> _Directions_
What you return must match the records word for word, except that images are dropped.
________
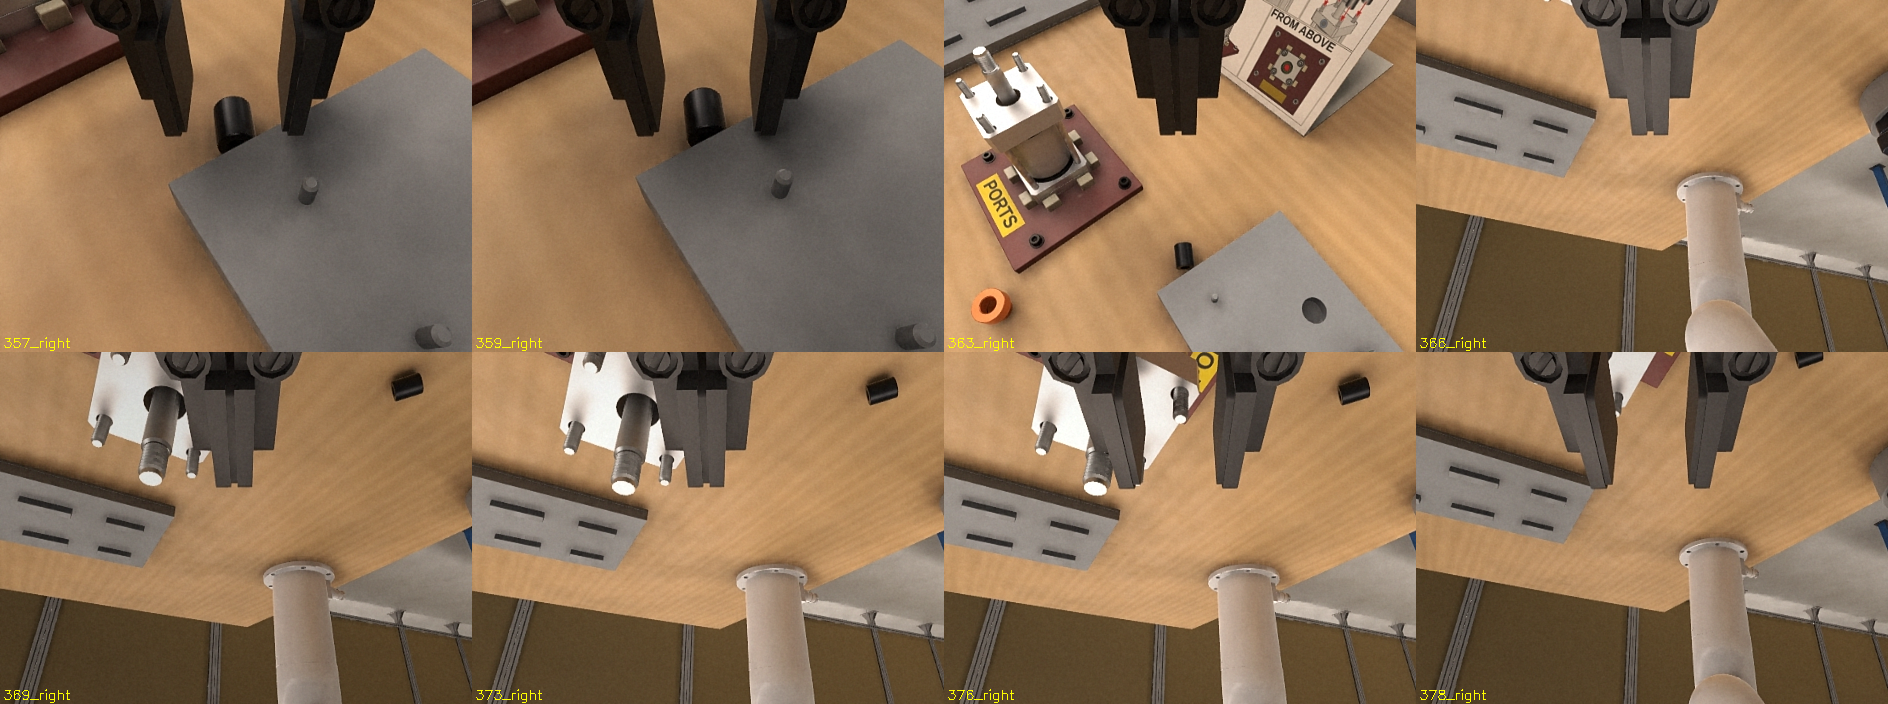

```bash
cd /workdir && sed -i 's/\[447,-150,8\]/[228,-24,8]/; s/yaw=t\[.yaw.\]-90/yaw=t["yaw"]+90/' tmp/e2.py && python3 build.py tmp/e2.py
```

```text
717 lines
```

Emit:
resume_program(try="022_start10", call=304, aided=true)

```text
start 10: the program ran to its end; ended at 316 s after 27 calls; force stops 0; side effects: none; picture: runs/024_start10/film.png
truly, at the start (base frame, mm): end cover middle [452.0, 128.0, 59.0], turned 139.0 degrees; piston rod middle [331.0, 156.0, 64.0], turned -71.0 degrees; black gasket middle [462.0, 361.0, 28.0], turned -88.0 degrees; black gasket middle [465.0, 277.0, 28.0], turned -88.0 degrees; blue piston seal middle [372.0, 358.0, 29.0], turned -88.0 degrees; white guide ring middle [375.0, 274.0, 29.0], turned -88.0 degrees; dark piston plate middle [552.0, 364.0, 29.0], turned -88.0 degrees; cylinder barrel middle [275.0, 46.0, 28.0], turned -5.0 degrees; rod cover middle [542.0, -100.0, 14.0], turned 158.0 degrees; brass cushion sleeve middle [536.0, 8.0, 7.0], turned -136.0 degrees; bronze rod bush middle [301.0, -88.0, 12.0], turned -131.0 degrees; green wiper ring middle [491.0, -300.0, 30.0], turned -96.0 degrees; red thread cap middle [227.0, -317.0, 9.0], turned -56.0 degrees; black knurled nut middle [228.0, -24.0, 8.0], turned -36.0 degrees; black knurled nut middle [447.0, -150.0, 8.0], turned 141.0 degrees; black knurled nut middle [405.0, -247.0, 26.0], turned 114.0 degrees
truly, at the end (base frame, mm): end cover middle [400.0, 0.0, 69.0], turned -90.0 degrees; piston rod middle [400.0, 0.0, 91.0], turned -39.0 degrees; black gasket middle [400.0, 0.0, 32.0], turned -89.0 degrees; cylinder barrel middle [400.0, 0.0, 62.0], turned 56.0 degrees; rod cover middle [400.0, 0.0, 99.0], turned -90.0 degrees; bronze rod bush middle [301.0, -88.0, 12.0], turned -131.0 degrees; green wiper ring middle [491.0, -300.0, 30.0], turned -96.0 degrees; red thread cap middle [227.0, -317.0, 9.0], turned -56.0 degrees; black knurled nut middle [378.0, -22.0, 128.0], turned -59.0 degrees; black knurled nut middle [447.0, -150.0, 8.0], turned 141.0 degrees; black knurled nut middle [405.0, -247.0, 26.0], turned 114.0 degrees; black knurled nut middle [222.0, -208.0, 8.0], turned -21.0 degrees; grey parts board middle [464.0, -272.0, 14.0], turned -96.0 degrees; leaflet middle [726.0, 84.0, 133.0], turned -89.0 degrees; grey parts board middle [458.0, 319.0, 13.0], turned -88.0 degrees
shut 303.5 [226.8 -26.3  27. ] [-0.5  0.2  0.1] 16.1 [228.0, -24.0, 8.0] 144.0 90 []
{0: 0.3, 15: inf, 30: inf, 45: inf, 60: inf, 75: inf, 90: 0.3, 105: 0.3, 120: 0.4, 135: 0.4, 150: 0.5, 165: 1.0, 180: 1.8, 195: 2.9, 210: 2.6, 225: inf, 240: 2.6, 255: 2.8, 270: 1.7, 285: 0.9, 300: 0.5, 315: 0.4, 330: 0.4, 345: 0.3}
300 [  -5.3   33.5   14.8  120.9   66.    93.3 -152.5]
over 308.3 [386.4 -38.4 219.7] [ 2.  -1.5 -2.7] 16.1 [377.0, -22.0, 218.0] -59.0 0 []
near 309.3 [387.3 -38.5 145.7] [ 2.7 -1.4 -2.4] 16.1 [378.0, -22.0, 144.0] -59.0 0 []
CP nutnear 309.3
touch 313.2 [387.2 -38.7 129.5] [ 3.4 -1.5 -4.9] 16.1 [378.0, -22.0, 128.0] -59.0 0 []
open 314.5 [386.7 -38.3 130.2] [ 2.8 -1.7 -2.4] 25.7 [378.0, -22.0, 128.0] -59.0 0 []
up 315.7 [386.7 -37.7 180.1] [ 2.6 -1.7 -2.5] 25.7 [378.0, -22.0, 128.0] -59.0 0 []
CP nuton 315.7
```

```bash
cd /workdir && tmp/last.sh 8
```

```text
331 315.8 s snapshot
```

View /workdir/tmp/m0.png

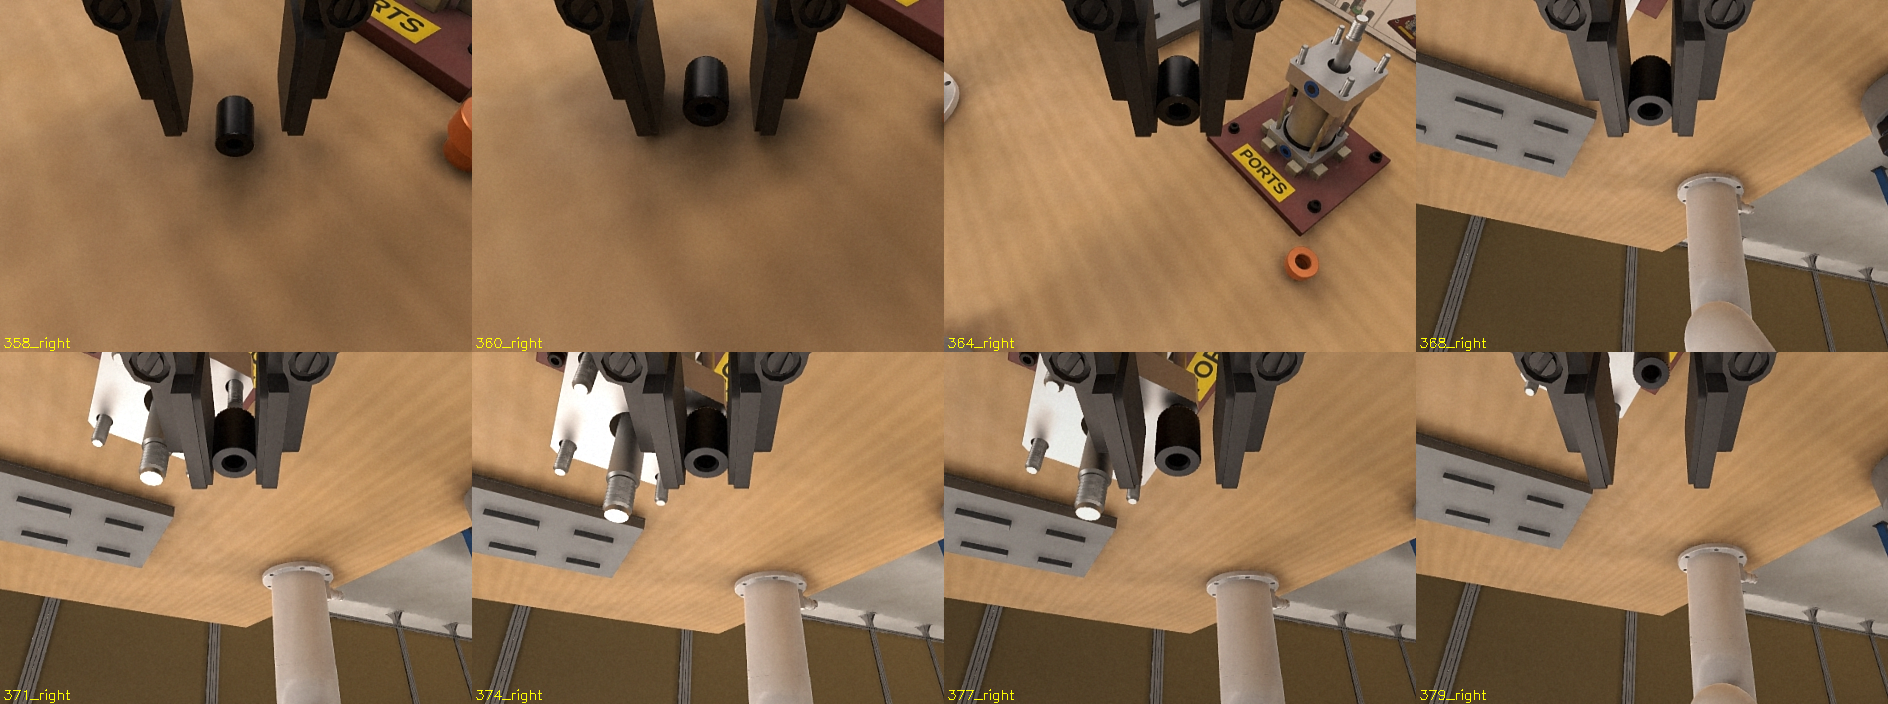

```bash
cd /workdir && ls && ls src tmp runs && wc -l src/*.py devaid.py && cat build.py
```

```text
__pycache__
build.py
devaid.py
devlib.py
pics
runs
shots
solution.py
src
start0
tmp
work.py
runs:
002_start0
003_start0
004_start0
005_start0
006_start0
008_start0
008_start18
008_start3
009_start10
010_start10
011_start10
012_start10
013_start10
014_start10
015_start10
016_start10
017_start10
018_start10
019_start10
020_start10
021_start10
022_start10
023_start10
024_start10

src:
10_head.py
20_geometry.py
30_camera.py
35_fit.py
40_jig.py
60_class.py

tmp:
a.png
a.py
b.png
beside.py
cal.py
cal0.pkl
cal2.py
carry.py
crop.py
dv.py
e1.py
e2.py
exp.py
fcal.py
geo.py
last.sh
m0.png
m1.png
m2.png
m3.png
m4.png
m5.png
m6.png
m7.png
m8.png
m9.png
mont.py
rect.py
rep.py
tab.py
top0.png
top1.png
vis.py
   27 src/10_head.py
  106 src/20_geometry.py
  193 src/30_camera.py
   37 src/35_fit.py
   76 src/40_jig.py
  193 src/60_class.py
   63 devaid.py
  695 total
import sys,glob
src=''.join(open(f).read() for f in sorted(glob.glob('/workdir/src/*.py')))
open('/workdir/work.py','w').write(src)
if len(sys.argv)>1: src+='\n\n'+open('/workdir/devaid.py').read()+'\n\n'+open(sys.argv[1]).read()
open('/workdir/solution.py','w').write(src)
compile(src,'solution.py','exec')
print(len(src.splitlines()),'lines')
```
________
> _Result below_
```bash
cd /workdir && sed -i 's/\[447,-150,8\]/[228,-24,8]/; s/yaw=t\[.yaw.\]-90/yaw=t["yaw"]+90/' tmp/e2.py && python3 build.py tmp/e2.py
```

```text
717 lines
```

Emit:
resume_program(try="022_start10", call=304, aided=true)

```text
start 10: the program ran to its end; ended at 316 s after 27 calls; force stops 0; side effects: none; picture: runs/024_start10/film.png
truly, at the start (base frame, mm): end cover middle [452.0, 128.0, 59.0], turned 139.0 degrees; piston rod middle [331.0, 156.0, 64.0], turned -71.0 degrees; black gasket middle [462.0, 361.0, 28.0], turned -88.0 degrees; black gasket middle [465.0, 277.0, 28.0], turned -88.0 degrees; blue piston seal middle [372.0, 358.0, 29.0], turned -88.0 degrees; white guide ring middle [375.0, 274.0, 29.0], turned -88.0 degrees; dark piston plate middle [552.0, 364.0, 29.0], turned -88.0 degrees; cylinder barrel middle [275.0, 46.0, 28.0], turned -5.0 degrees; rod cover middle [542.0, -100.0, 14.0], turned 158.0 degrees; brass cushion sleeve middle [536.0, 8.0, 7.0], turned -136.0 degrees; bronze rod bush middle [301.0, -88.0, 12.0], turned -131.0 degrees; green wiper ring middle [491.0, -300.0, 30.0], turned -96.0 degrees; red thread cap middle [227.0, -317.0, 9.0], turned -56.0 degrees; black knurled nut middle [228.0, -24.0, 8.0], turned -36.0 degrees; black knurled nut middle [447.0, -150.0, 8.0], turned 141.0 degrees; black knurled nut middle [405.0, -247.0, 26.0], turned 114.0 degrees
truly, at the end (base frame, mm): end cover middle [400.0, 0.0, 69.0], turned -90.0 degrees; piston rod middle [400.0, 0.0, 91.0], turned -39.0 degrees; black gasket middle [400.0, 0.0, 32.0], turned -89.0 degrees; cylinder barrel middle [400.0, 0.0, 62.0], turned 56.0 degrees; rod cover middle [400.0, 0.0, 99.0], turned -90.0 degrees; bronze rod bush middle [301.0, -88.0, 12.0], turned -131.0 degrees; green wiper ring middle [491.0, -300.0, 30.0], turned -96.0 degrees; red thread cap middle [227.0, -317.0, 9.0], turned -56.0 degrees; black knurled nut middle [378.0, -22.0, 128.0], turned -59.0 degrees; black knurled nut middle [447.0, -150.0, 8.0], turned 141.0 degrees; black knurled nut middle [405.0, -247.0, 26.0], turned 114.0 degrees; black knurled nut middle [222.0, -208.0, 8.0], turned -21.0 degrees; grey parts board middle [464.0, -272.0, 14.0], turned -96.0 degrees; leaflet middle [726.0, 84.0, 133.0], turned -89.0 degrees; grey parts board middle [458.0, 319.0, 13.0], turned -88.0 degrees
shut 303.5 [226.8 -26.3  27. ] [-0.5  0.2  0.1] 16.1 [228.0, -24.0, 8.0] 144.0 90 []
{0: 0.3, 15: inf, 30: inf, 45: inf, 60: inf, 75: inf, 90: 0.3, 105: 0.3, 120: 0.4, 135: 0.4, 150: 0.5, 165: 1.0, 180: 1.8, 195: 2.9, 210: 2.6, 225: inf, 240: 2.6, 255: 2.8, 270: 1.7, 285: 0.9, 300: 0.5, 315: 0.4, 330: 0.4, 345: 0.3}
300 [  -5.3   33.5   14.8  120.9   66.    93.3 -152.5]
over 308.3 [386.4 -38.4 219.7] [ 2.  -1.5 -2.7] 16.1 [377.0, -22.0, 218.0] -59.0 0 []
near 309.3 [387.3 -38.5 145.7] [ 2.7 -1.4 -2.4] 16.1 [378.0, -22.0, 144.0] -59.0 0 []
CP nutnear 309.3
touch 313.2 [387.2 -38.7 129.5] [ 3.4 -1.5 -4.9] 16.1 [378.0, -22.0, 128.0] -59.0 0 []
open 314.5 [386.7 -38.3 130.2] [ 2.8 -1.7 -2.4] 25.7 [378.0, -22.0, 128.0] -59.0 0 []
up 315.7 [386.7 -37.7 180.1] [ 2.6 -1.7 -2.5] 25.7 [378.0, -22.0, 128.0] -59.0 0 []
CP nuton 315.7
```

```bash
cd /workdir && tmp/last.sh 8
```

```text
331 315.8 s snapshot
```

View /workdir/tmp/m0.png


```bash
cd /workdir && ls && ls src tmp runs && wc -l src/*.py devaid.py && cat build.py
```

```text
__pycache__
build.py
devaid.py
devlib.py
pics
runs
shots
solution.py
src
start0
tmp
work.py
runs:
002_start0
003_start0
004_start0
005_start0
006_start0
008_start0
008_start18
008_start3
009_start10
010_start10
011_start10
012_start10
013_start10
014_start10
015_start10
016_start10
017_start10
018_start10
019_start10
020_start10
021_start10
022_start10
023_start10
024_start10

src:
10_head.py
20_geometry.py
30_camera.py
35_fit.py
40_jig.py
60_class.py

tmp:
a.png
a.py
b.png
beside.py
cal.py
cal0.pkl
cal2.py
carry.py
crop.py
dv.py
e1.py
e2.py
exp.py
fcal.py
geo.py
last.sh
m0.png
m1.png
m2.png
m3.png
m4.png
m5.png
m6.png
m7.png
m8.png
m9.png
mont.py
rect.py
rep.py
tab.py
top0.png
top1.png
vis.py
   27 src/10_head.py
  106 src/20_geometry.py
  193 src/30_camera.py
   37 src/35_fit.py
   76 src/40_jig.py
  193 src/60_class.py
   63 devaid.py
  695 total
import sys,glob
src=''.join(open(f).read() for f in sorted(glob.glob('/workdir/src/*.py')))
open('/workdir/work.py','w').write(src)
if len(sys.argv)>1: src+='\n\n'+open('/workdir/devaid.py').read()+'\n\n'+open(sys.argv[1]).read()
open('/workdir/solution.py','w').write(src)
compile(src,'solution.py','exec')
print(len(src.splitlines()),'lines')
```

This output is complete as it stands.